Estimators

pyensmallen now exposes estimator classes for common supervised learning and econometrics workflows:

  • LinearRegression
  • LogisticRegression
  • PoissonRegression

Basic usage

import pyensmallen as pye

model = pye.LogisticRegression(fit_intercept=True)
model.fit(X, y)

coef = model.coef_
intercept = model.intercept_
probs = model.predict_proba(X)

Fitted attributes

After calling fit, each estimator exposes:

  • params_
  • coef_
  • intercept_
  • objective_value_

For unregularized fits, the inference layer also exposes:

  • covariance_
  • std_errors_
  • coef_std_errors_
  • intercept_std_error_
  • robust_covariance_
  • robust_std_errors_
  • robust_coef_std_errors_
  • robust_intercept_std_error_

Inference helpers

Confidence intervals:

model.confidence_intervals()
model.confidence_intervals(covariance_type="robust")

Compact summary output:

summary = model.summary()
robust_summary = model.summary(covariance_type="robust")

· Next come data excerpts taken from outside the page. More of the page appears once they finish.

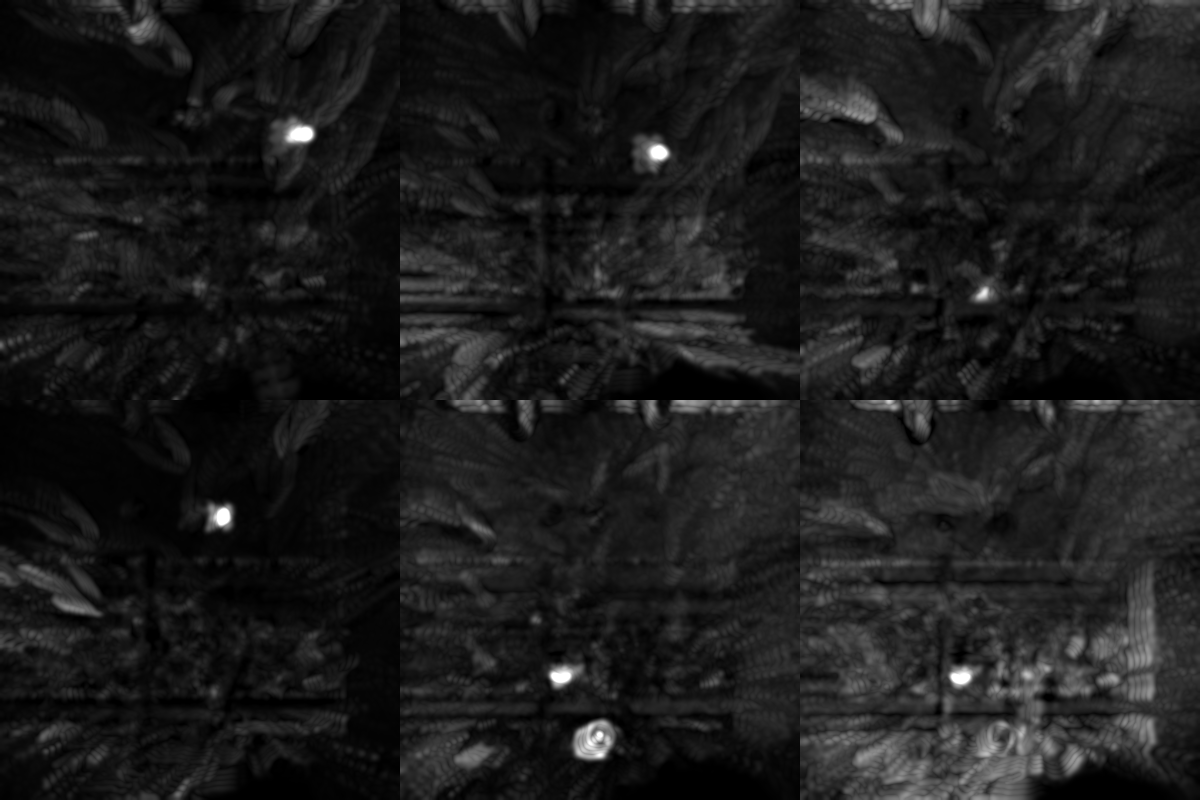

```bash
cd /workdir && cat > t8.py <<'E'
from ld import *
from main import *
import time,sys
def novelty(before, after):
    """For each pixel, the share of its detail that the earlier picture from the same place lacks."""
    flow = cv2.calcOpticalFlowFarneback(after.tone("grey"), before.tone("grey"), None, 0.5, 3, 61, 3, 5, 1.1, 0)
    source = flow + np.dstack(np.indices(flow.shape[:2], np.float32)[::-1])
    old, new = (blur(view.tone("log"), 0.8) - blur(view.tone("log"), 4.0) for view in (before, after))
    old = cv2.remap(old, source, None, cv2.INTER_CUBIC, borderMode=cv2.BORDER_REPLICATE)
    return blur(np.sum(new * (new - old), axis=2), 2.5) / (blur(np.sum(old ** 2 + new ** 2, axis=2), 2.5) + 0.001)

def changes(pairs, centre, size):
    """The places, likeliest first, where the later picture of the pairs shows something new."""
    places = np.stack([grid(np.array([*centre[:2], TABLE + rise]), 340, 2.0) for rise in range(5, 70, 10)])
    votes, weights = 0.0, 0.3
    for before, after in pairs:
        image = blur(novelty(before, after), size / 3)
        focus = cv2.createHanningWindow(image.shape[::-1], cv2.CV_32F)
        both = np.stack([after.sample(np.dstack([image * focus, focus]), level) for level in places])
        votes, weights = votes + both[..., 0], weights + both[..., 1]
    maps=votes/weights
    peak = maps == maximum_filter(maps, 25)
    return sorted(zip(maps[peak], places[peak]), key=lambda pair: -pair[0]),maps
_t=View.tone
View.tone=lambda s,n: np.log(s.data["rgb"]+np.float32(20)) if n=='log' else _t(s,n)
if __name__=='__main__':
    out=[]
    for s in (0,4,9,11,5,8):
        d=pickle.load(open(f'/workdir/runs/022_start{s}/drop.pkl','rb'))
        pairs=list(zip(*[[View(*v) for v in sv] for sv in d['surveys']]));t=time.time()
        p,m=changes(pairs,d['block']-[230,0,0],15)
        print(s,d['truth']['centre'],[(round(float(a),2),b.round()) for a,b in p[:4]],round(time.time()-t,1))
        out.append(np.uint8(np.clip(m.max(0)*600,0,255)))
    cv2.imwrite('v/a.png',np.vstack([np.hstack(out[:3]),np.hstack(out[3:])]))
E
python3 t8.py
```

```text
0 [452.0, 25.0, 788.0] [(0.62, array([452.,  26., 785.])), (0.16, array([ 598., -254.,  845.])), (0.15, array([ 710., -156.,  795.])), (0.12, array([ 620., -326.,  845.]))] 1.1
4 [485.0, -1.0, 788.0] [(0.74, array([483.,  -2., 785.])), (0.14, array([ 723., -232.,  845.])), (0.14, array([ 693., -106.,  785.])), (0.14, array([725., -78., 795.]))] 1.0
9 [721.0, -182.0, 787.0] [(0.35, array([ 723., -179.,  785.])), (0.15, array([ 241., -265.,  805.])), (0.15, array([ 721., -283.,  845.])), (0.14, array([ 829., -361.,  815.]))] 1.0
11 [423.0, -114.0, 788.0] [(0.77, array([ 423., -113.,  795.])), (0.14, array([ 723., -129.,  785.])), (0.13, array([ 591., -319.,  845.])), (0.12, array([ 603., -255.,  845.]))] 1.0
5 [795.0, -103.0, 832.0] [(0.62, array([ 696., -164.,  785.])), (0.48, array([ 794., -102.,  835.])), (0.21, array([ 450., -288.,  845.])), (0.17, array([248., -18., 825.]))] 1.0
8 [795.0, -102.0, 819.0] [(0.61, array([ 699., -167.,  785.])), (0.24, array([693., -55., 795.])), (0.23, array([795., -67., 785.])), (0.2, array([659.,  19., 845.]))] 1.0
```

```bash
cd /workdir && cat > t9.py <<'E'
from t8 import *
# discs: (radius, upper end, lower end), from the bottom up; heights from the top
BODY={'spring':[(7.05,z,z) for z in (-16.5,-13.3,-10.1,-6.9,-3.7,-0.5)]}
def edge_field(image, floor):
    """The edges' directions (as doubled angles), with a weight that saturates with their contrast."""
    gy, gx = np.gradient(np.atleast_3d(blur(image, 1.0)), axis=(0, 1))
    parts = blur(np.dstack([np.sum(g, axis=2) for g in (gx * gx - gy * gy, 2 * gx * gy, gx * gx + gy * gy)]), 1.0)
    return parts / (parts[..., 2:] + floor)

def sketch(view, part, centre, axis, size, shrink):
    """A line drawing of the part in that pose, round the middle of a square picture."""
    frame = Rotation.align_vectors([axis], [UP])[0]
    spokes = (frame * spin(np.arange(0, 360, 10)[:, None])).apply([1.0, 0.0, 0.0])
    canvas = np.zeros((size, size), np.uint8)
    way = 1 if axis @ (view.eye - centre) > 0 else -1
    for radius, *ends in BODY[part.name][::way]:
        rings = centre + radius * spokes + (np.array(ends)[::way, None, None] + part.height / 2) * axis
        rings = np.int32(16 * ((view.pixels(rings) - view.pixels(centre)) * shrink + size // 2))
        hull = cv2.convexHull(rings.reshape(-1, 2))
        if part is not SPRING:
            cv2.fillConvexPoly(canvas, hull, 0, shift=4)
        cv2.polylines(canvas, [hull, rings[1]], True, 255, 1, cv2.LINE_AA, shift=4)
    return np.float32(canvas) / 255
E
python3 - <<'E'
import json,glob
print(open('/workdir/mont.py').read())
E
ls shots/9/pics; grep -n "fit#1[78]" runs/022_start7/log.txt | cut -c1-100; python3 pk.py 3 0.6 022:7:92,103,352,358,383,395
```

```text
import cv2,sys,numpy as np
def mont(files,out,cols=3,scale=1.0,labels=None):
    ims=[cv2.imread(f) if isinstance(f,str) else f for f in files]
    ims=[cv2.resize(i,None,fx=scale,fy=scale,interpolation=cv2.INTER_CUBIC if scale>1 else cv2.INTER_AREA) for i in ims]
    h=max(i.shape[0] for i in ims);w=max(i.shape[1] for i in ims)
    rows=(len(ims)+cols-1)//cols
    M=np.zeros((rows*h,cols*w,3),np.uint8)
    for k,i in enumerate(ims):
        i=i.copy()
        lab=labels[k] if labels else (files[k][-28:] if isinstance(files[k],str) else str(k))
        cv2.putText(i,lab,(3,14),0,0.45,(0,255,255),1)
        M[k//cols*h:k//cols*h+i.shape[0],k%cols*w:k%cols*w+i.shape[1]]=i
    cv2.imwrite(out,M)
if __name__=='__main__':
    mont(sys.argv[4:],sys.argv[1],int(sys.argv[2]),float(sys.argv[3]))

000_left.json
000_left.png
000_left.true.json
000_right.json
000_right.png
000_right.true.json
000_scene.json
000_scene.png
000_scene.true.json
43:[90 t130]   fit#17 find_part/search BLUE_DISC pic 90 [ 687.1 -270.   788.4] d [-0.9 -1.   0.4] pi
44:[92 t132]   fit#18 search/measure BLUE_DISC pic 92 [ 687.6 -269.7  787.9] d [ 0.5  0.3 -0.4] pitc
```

summary() returns a numeric array with columns:

[coef, se, ci_lb, ci_ub]

Regularization

All three estimators currently accept:

  • alpha
  • l1_ratio

The intended use right now is ridge-like penalization. The L1 path is implemented with a smooth approximation to stay compatible with the current L-BFGS backend.

Inference is only exposed for unregularized fits (alpha == 0).

Covariance types

Supported inference modes:

  • covariance_type="nonrobust": model-based covariance
  • covariance_type="robust": sandwich covariance

For OLS, the robust path uses the score-based sandwich form. For logit and Poisson, the robust path uses QMLE-style sandwich inference.